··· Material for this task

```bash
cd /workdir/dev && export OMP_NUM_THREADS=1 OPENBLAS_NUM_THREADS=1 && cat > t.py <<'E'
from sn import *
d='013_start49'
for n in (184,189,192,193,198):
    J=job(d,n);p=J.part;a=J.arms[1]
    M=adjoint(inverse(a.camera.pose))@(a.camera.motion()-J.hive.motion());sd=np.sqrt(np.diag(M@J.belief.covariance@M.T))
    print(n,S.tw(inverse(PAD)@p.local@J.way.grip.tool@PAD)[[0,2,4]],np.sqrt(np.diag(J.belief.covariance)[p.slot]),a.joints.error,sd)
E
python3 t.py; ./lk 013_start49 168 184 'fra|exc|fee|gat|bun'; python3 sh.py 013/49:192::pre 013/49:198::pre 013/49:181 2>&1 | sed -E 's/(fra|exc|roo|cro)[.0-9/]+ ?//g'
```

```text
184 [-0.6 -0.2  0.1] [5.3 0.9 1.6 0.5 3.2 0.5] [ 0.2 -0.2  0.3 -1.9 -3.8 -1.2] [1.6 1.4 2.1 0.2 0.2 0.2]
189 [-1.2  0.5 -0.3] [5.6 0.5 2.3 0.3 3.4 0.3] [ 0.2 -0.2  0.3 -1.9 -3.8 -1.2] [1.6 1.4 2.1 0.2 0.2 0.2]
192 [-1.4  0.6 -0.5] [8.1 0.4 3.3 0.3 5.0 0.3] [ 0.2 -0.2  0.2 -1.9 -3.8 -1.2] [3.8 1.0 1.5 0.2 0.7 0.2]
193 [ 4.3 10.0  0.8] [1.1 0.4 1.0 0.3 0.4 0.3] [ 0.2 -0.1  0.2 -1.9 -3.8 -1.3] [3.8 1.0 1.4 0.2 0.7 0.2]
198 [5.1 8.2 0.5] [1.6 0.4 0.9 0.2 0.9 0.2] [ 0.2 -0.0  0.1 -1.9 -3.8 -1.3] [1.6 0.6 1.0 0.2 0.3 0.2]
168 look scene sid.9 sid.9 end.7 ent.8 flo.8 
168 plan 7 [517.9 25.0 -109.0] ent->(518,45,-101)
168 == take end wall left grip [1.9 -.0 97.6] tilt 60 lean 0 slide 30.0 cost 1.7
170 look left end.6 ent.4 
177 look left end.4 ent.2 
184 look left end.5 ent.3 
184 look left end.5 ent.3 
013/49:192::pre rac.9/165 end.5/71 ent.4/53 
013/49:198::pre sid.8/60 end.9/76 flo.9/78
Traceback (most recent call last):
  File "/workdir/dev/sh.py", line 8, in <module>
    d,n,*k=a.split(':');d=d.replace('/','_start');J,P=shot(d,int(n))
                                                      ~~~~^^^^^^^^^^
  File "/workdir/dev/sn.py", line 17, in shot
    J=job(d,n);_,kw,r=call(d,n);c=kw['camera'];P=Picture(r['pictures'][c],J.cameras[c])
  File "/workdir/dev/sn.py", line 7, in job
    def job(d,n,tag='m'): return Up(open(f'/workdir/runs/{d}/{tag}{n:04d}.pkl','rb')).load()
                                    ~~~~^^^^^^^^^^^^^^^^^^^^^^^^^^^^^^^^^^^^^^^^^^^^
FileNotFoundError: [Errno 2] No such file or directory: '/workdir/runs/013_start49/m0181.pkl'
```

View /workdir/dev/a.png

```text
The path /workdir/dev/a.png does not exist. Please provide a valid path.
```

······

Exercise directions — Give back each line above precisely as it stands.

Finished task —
```bash
cd /workdir/dev && export OMP_NUM_THREADS=1 OPENBLAS_NUM_THREADS=1 && cat > t.py <<'E'
from sn import *
d='013_start49'
for n in (184,189,192,193,198):
    J=job(d,n);p=J.part;a=J.arms[1]
    M=adjoint(inverse(a.camera.pose))@(a.camera.motion()-J.hive.motion());sd=np.sqrt(np.diag(M@J.belief.covariance@M.T))
    print(n,S.tw(inverse(PAD)@p.local@J.way.grip.tool@PAD)[[0,2,4]],np.sqrt(np.diag(J.belief.covariance)[p.slot]),a.joints.error,sd)
E
python3 t.py; ./lk 013_start49 168 184 'fra|exc|fee|gat|bun'; python3 sh.py 013/49:192::pre 013/49:198::pre 013/49:181 2>&1 | sed -E 's/(fra|exc|roo|cro)[.0-9/]+ ?//g'
```

```text
184 [-0.6 -0.2  0.1] [5.3 0.9 1.6 0.5 3.2 0.5] [ 0.2 -0.2  0.3 -1.9 -3.8 -1.2] [1.6 1.4 2.1 0.2 0.2 0.2]
189 [-1.2  0.5 -0.3] [5.6 0.5 2.3 0.3 3.4 0.3] [ 0.2 -0.2  0.3 -1.9 -3.8 -1.2] [1.6 1.4 2.1 0.2 0.2 0.2]
192 [-1.4  0.6 -0.5] [8.1 0.4 3.3 0.3 5.0 0.3] [ 0.2 -0.2  0.2 -1.9 -3.8 -1.2] [3.8 1.0 1.5 0.2 0.7 0.2]
193 [ 4.3 10.0  0.8] [1.1 0.4 1.0 0.3 0.4 0.3] [ 0.2 -0.1  0.2 -1.9 -3.8 -1.3] [3.8 1.0 1.4 0.2 0.7 0.2]
198 [5.1 8.2 0.5] [1.6 0.4 0.9 0.2 0.9 0.2] [ 0.2 -0.0  0.1 -1.9 -3.8 -1.3] [1.6 0.6 1.0 0.2 0.3 0.2]
168 look scene sid.9 sid.9 end.7 ent.8 flo.8 
168 plan 7 [517.9 25.0 -109.0] ent->(518,45,-101)
168 == take end wall left grip [1.9 -.0 97.6] tilt 60 lean 0 slide 30.0 cost 1.7
170 look left end.6 ent.4 
177 look left end.4 ent.2 
184 look left end.5 ent.3 
184 look left end.5 ent.3 
013/49:192::pre rac.9/165 end.5/71 ent.4/53 
013/49:198::pre sid.8/60 end.9/76 flo.9/78
Traceback (most recent call last):
  File "/workdir/dev/sh.py", line 8, in <module>
    d,n,*k=a.split(':');d=d.replace('/','_start');J,P=shot(d,int(n))
                                                      ~~~~^^^^^^^^^^
  File "/workdir/dev/sn.py", line 17, in shot
    J=job(d,n);_,kw,r=call(d,n);c=kw['camera'];P=Picture(r['pictures'][c],J.cameras[c])
  File "/workdir/dev/sn.py", line 7, in job
    def job(d,n,tag='m'): return Up(open(f'/workdir/runs/{d}/{tag}{n:04d}.pkl','rb')).load()
                                    ~~~~^^^^^^^^^^^^^^^^^^^^^^^^^^^^^^^^^^^^^^^^^^^^
FileNotFoundError: [Errno 2] No such file or directory: '/workdir/runs/013_start49/m0181.pkl'
```

View /workdir/dev/a.png

```text
The path /workdir/dev/a.png does not exist. Please provide a valid path.
```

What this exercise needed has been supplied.